Among the defenders of the bill, Sandro Marcos and former President Gloria Macapagal Arroyo say it is not a new idea. They cited former Sen. Paolo Benigno “Bam” Aquino IV, who filed a similar bill in October 2016, and Sen. J.V. Ejercito, who filed one in March 2018. 

“Yes, it became apparent that the president was in support of creating a sovereign wealth fund, but the idea did not come from him per se because this is something that has been in the works or something that has been pushed by not even this administration, but administrations past,” Sandro Marcos said on Dec. 5. 

Arroyo, who serves as a House deputy speaker, said the success of this or any fund lies with the quality of management.

“This is a powerful statement that the highest official of the land will hold himself as ultimately accountable to the Filipino people for the performance of the fund,” Arroyo said.

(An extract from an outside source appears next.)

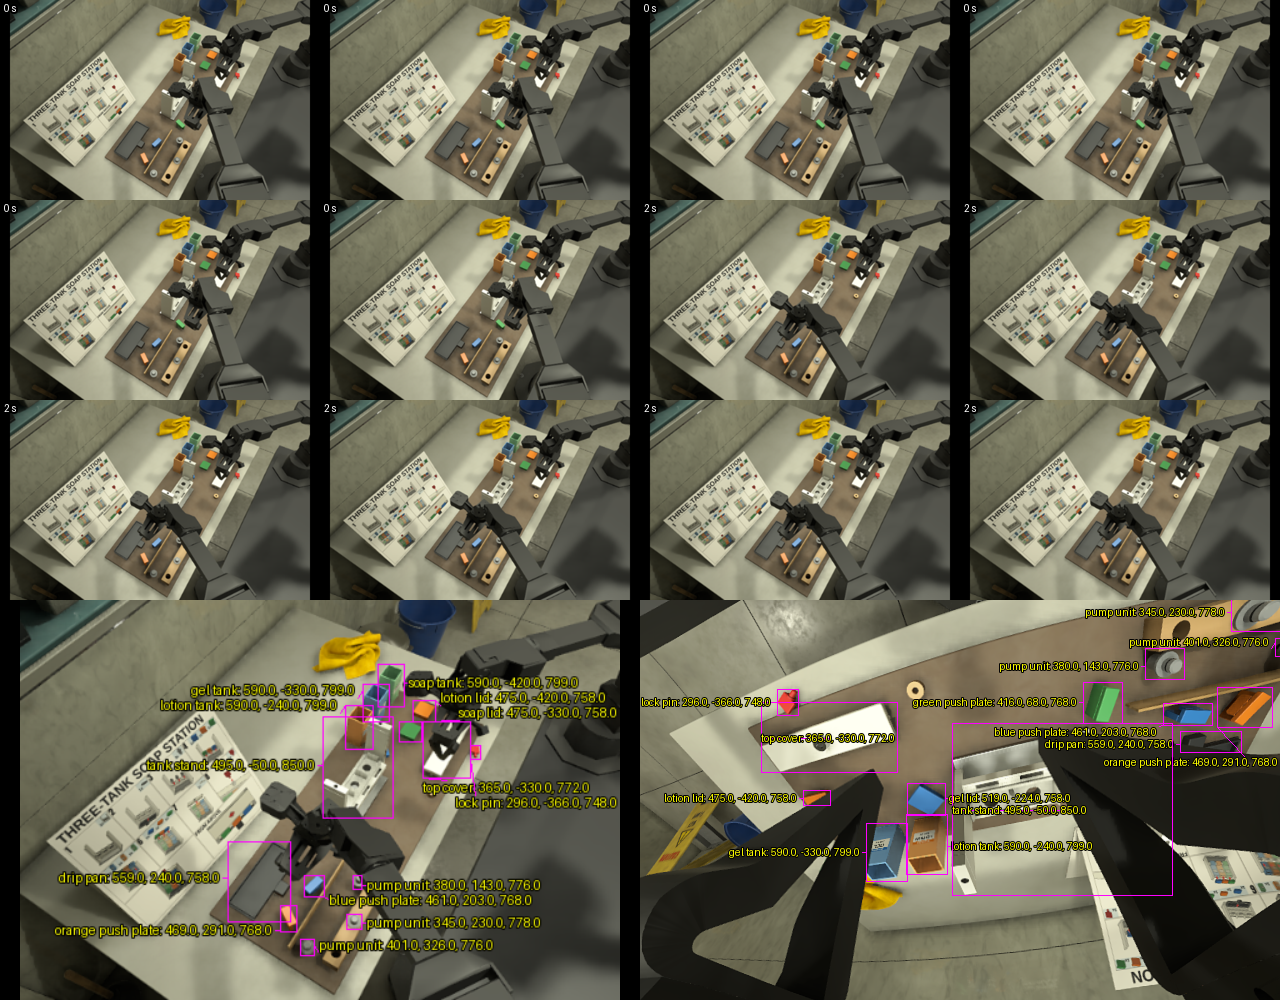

An economist, Arroyo faced graft and corruption complaints that were eventually dismissed in 2016. She touted economic improvements as among her achievements during her presidential term from 2001 to 2010. 

Aquino, meanwhile, questioned the timing. 

“First, the economy then and now are different. In 2016, the economy was doing well, with high economic growth, low debt, and low inflation,” Aquino said in a Twitter post.

“Next, the capital for the sovereign wealth fund should come from surplus budget, and not from pension funds,” he said. 

Aquino is the nephew of democracy icon Benigno Aquino Jr. and the cousin of the late President Benigno Aquino III.

When the younger Benigno Aquino finished his presidential term in 2016, he left the Duterte administration with a budget of 1 trillion pesos ($17.9 billion) and 6.37 trillion pesos ($114 billion) in debt. Under Duterte, the country’s debt more than doubled to 13.4 trillion pesos ($241 billion).